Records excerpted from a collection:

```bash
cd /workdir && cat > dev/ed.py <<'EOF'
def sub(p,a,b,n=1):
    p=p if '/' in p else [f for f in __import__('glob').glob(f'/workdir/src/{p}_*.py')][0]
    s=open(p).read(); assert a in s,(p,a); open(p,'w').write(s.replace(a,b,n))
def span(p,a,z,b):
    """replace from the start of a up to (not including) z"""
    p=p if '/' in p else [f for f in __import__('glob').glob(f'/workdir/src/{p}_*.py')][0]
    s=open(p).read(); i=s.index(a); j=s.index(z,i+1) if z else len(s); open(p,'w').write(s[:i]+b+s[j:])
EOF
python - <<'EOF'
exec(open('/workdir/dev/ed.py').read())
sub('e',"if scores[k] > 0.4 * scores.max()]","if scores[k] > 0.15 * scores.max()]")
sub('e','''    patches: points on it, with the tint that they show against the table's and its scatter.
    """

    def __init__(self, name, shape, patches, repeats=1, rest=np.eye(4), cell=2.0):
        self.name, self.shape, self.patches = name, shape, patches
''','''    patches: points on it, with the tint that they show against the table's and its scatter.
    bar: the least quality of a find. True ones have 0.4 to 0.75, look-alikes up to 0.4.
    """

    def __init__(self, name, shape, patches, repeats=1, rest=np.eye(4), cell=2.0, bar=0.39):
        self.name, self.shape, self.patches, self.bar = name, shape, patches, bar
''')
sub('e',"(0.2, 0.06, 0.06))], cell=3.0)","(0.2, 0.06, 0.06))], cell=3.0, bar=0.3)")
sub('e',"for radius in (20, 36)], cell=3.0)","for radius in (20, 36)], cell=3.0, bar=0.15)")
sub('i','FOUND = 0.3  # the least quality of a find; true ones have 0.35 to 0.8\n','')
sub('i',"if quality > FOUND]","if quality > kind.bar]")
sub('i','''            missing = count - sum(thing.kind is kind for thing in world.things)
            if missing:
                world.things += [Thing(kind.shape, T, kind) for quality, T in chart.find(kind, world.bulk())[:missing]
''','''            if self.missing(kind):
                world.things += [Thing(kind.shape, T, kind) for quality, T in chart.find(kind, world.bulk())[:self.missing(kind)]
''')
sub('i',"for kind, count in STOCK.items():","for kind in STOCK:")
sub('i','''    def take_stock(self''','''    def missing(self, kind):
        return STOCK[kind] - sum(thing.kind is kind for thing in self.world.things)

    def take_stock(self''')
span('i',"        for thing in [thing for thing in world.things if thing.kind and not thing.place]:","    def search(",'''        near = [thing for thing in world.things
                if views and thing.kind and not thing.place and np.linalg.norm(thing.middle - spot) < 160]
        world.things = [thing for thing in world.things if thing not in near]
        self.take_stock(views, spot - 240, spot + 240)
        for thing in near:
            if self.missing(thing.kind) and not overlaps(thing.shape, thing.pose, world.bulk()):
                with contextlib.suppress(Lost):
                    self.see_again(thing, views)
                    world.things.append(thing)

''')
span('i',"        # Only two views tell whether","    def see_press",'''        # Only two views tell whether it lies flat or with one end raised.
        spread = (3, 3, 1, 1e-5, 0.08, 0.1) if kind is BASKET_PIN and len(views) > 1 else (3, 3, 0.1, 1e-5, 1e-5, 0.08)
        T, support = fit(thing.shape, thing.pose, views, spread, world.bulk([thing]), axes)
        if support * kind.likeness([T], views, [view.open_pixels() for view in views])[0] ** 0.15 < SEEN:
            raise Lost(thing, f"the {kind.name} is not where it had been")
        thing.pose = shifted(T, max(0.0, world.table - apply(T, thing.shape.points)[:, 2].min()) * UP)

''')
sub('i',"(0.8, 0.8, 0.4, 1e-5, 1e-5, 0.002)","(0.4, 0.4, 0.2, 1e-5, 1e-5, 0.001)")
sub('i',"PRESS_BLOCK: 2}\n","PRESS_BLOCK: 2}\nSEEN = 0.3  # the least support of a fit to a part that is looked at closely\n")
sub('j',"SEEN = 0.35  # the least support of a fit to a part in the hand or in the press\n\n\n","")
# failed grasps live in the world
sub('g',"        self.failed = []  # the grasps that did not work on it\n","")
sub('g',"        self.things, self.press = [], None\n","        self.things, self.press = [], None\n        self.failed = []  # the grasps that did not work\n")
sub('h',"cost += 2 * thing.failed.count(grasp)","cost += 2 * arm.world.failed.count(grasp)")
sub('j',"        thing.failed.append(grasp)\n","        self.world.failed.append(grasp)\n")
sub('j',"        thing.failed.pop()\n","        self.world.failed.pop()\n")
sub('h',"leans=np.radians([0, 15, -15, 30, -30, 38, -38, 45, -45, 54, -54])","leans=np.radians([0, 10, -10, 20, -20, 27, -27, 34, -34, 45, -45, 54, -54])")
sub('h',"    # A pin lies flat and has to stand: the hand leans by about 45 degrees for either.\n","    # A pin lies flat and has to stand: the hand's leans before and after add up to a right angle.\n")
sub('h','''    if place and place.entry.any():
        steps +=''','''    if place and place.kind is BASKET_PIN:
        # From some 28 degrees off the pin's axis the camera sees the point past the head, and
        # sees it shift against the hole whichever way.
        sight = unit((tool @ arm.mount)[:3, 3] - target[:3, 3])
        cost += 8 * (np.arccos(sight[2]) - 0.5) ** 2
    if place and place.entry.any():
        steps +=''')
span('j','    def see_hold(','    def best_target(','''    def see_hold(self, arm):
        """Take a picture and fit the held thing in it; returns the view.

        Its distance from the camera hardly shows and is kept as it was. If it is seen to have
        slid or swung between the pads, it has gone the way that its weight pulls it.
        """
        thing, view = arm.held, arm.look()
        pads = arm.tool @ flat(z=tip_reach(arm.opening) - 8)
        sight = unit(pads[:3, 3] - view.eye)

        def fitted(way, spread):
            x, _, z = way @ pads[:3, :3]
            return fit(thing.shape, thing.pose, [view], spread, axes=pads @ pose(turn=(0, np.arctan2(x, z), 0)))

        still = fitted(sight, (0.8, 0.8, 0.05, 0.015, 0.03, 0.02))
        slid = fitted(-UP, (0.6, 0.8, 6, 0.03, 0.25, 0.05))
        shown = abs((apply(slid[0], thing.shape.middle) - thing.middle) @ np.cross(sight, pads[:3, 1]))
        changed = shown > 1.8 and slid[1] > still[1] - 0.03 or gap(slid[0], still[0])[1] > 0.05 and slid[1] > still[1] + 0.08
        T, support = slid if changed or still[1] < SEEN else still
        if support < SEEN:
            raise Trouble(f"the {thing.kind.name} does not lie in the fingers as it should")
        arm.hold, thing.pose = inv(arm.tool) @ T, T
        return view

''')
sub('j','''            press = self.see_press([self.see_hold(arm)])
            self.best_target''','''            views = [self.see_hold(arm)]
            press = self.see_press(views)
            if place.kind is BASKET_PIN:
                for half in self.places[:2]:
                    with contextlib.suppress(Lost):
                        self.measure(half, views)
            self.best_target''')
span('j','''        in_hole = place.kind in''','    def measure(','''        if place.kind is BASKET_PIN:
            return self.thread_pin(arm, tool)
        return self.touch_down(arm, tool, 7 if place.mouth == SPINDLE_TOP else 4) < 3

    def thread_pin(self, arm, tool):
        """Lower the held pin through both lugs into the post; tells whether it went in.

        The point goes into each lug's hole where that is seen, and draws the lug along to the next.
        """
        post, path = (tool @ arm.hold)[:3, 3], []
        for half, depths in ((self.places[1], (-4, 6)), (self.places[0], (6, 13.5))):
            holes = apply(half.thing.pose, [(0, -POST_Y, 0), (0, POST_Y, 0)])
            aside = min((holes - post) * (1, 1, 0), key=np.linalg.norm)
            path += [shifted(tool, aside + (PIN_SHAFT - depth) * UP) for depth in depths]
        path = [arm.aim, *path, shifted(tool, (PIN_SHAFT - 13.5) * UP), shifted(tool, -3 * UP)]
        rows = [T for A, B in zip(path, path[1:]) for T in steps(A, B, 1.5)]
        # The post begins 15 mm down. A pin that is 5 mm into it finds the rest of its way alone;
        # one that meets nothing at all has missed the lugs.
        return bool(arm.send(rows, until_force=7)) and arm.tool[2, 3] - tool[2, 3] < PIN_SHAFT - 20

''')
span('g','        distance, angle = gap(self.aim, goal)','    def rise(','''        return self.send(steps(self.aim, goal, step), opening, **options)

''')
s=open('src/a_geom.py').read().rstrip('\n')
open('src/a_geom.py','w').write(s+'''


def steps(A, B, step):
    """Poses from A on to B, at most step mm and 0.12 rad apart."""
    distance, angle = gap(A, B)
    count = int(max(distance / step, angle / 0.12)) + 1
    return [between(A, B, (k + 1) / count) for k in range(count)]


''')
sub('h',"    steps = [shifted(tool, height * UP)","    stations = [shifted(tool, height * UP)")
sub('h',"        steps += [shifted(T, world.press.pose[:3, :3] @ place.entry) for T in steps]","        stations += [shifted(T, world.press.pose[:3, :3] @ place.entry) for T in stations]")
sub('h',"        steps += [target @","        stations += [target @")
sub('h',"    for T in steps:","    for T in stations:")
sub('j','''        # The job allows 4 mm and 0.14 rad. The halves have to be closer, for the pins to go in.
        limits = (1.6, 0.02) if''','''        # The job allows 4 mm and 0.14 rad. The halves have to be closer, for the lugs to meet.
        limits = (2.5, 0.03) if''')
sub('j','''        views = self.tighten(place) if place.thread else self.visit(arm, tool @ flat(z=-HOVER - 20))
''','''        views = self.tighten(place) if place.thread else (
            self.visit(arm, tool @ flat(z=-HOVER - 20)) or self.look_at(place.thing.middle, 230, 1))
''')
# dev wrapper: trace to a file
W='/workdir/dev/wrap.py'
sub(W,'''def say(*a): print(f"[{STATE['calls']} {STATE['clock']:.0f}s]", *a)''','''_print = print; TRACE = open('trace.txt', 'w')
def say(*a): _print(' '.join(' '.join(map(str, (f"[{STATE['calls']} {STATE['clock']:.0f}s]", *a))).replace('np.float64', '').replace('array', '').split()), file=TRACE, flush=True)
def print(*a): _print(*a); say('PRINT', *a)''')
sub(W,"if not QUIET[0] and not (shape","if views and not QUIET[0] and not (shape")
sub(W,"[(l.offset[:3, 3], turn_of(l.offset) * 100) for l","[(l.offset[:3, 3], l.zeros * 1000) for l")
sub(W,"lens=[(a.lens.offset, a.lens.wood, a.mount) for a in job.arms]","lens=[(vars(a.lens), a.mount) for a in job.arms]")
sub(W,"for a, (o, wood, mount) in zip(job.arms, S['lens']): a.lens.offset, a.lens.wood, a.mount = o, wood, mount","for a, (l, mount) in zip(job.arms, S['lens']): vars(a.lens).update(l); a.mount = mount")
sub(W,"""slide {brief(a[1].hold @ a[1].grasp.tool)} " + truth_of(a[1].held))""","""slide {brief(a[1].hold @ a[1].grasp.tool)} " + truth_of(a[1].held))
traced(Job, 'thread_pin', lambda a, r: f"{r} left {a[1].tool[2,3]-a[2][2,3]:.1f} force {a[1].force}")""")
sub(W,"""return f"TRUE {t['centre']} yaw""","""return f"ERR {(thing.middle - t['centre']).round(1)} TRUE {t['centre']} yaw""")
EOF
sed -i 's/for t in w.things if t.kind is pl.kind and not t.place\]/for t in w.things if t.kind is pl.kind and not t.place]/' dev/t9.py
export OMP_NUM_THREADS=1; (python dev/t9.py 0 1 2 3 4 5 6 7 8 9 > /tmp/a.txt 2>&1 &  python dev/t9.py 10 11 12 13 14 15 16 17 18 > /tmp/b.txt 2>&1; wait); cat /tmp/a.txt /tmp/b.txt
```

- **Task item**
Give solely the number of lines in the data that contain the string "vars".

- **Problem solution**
2